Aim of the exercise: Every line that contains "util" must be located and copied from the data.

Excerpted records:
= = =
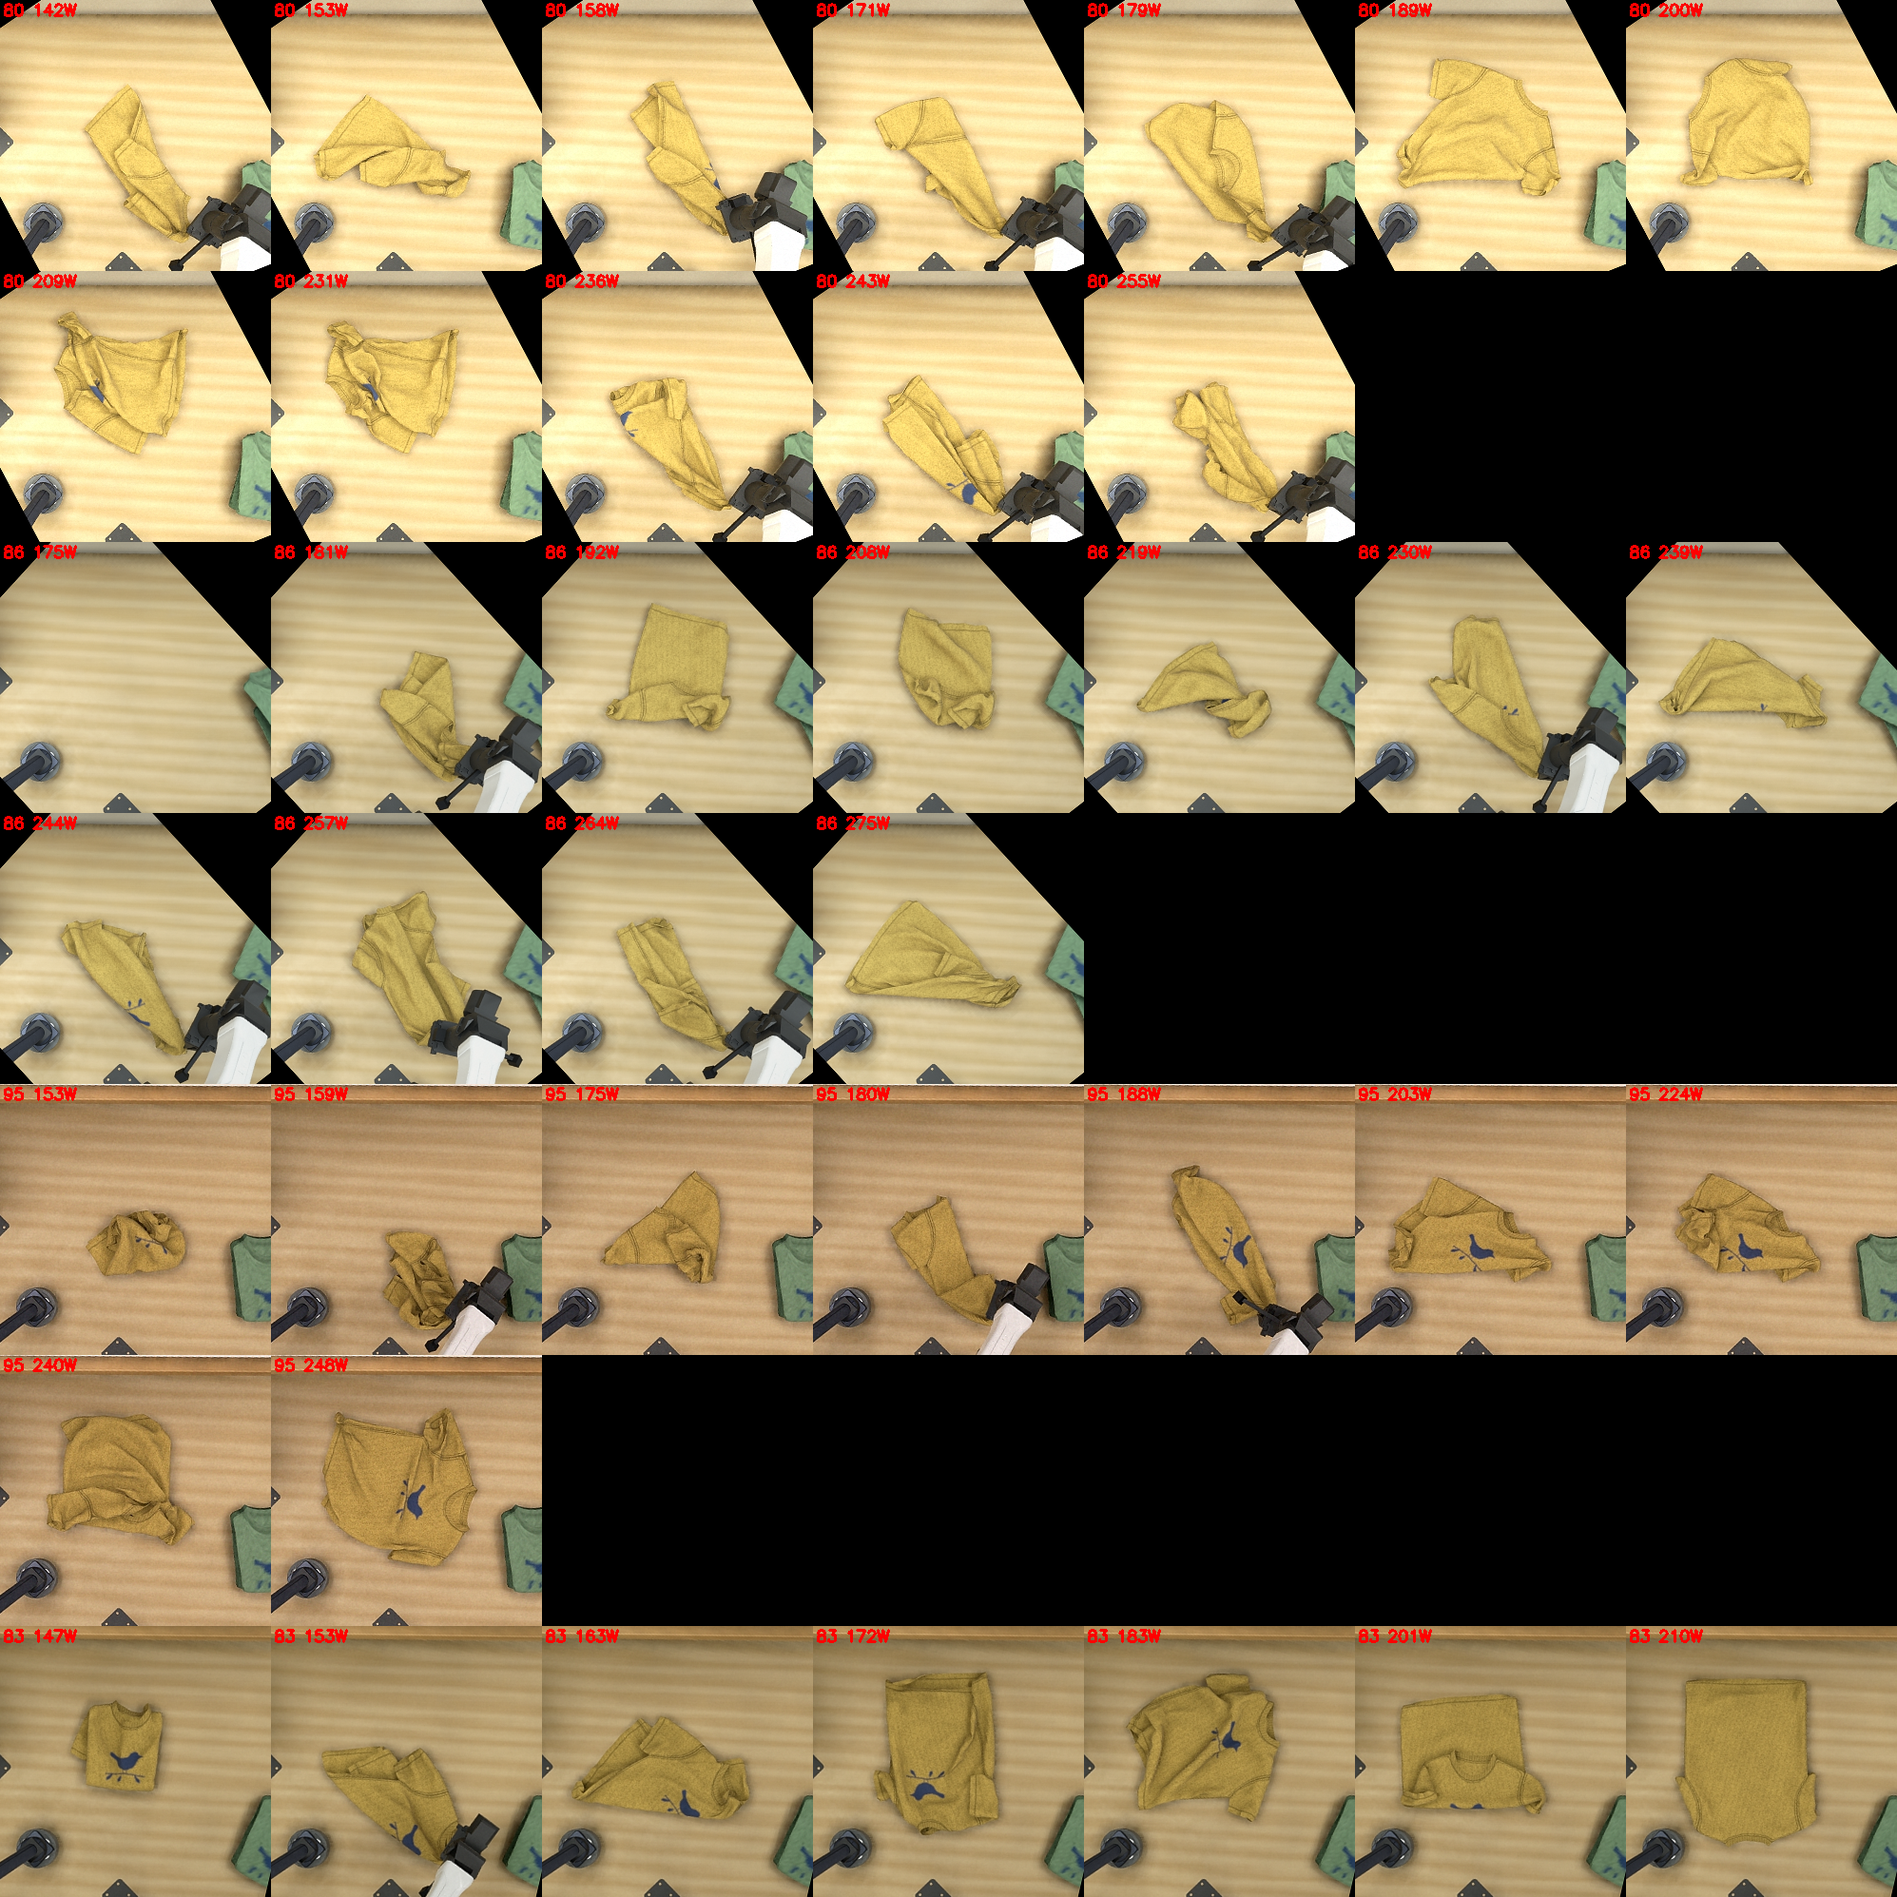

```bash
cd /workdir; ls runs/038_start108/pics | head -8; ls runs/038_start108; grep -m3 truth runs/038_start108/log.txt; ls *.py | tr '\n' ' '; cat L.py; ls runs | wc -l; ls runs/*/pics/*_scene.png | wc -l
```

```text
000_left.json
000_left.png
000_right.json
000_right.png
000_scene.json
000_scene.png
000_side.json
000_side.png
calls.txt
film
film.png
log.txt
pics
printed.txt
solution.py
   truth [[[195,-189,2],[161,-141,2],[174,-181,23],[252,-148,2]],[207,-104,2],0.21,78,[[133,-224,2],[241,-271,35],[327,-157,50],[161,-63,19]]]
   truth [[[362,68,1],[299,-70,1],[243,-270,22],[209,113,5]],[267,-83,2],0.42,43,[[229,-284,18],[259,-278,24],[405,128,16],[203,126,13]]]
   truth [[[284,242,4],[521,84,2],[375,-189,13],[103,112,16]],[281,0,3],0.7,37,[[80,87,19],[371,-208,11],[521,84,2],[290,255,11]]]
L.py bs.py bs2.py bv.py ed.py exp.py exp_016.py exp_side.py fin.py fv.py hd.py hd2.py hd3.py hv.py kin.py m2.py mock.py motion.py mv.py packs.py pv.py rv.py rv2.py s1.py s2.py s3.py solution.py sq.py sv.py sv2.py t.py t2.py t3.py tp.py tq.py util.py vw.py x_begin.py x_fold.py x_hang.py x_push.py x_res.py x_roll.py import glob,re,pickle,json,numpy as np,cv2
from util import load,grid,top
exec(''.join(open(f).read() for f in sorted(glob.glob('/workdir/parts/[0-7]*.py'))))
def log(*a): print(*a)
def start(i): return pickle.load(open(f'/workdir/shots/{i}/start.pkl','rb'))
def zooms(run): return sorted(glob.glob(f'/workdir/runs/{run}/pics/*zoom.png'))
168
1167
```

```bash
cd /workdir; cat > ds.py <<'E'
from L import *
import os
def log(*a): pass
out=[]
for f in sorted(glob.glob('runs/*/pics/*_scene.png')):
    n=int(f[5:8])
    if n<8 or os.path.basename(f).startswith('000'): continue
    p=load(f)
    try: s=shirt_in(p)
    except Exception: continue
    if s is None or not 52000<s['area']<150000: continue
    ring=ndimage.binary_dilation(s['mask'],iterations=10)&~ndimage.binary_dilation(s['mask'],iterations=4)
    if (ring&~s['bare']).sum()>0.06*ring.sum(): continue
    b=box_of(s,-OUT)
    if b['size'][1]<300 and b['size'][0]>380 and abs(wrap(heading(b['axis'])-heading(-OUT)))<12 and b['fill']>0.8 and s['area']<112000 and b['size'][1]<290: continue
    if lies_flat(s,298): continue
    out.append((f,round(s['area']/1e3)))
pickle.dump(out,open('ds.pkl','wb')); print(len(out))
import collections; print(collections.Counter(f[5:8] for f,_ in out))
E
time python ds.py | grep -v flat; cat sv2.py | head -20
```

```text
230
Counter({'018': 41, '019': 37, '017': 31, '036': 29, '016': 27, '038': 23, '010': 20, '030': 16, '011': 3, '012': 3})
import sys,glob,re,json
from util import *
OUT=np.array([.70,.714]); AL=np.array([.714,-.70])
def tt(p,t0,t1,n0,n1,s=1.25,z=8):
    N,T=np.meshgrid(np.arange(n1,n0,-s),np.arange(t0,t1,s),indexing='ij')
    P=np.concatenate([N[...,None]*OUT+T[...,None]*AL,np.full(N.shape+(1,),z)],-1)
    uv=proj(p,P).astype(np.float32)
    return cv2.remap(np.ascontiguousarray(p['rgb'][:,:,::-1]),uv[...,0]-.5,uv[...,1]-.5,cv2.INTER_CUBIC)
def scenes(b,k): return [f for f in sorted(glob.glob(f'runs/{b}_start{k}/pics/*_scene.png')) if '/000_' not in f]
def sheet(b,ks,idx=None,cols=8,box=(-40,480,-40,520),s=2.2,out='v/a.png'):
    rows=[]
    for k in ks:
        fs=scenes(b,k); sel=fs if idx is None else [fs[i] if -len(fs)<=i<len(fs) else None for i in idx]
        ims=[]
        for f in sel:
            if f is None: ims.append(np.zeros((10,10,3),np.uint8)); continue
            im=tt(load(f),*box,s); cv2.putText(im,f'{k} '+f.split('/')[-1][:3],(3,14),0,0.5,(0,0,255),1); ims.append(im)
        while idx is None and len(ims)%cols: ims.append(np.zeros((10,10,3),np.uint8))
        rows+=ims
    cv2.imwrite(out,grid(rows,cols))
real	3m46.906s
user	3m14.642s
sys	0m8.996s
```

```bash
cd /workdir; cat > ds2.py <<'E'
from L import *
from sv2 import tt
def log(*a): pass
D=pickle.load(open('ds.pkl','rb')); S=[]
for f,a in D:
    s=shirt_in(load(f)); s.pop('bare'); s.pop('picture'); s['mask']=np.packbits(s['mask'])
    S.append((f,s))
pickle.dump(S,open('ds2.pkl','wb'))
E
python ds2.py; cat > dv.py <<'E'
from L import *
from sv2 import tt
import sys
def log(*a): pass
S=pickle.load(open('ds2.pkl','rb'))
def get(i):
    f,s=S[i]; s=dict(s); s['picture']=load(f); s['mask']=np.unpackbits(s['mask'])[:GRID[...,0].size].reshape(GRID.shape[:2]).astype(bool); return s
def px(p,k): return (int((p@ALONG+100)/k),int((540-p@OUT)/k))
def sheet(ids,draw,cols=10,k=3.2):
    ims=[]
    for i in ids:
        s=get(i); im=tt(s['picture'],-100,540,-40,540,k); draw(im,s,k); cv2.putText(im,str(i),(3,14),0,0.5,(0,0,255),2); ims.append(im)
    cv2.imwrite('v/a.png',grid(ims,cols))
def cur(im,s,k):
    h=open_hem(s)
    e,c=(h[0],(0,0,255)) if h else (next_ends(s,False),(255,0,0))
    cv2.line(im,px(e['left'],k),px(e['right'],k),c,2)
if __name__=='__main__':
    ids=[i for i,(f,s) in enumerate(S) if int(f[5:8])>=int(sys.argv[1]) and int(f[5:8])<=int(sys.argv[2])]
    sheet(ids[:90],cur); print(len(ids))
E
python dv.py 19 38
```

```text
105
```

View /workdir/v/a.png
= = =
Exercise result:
L.py bs.py bs2.py bv.py ed.py exp.py exp_016.py exp_side.py fin.py fv.py hd.py hd2.py hd3.py hv.py kin.py m2.py mock.py motion.py mv.py packs.py pv.py rv.py rv2.py s1.py s2.py s3.py solution.py sq.py sv.py sv2.py t.py t2.py t3.py tp.py tq.py util.py vw.py x_begin.py x_fold.py x_hang.py x_push.py x_res.py x_roll.py import glob,re,pickle,json,numpy as np,cv2
from util import load,grid,top
from util import *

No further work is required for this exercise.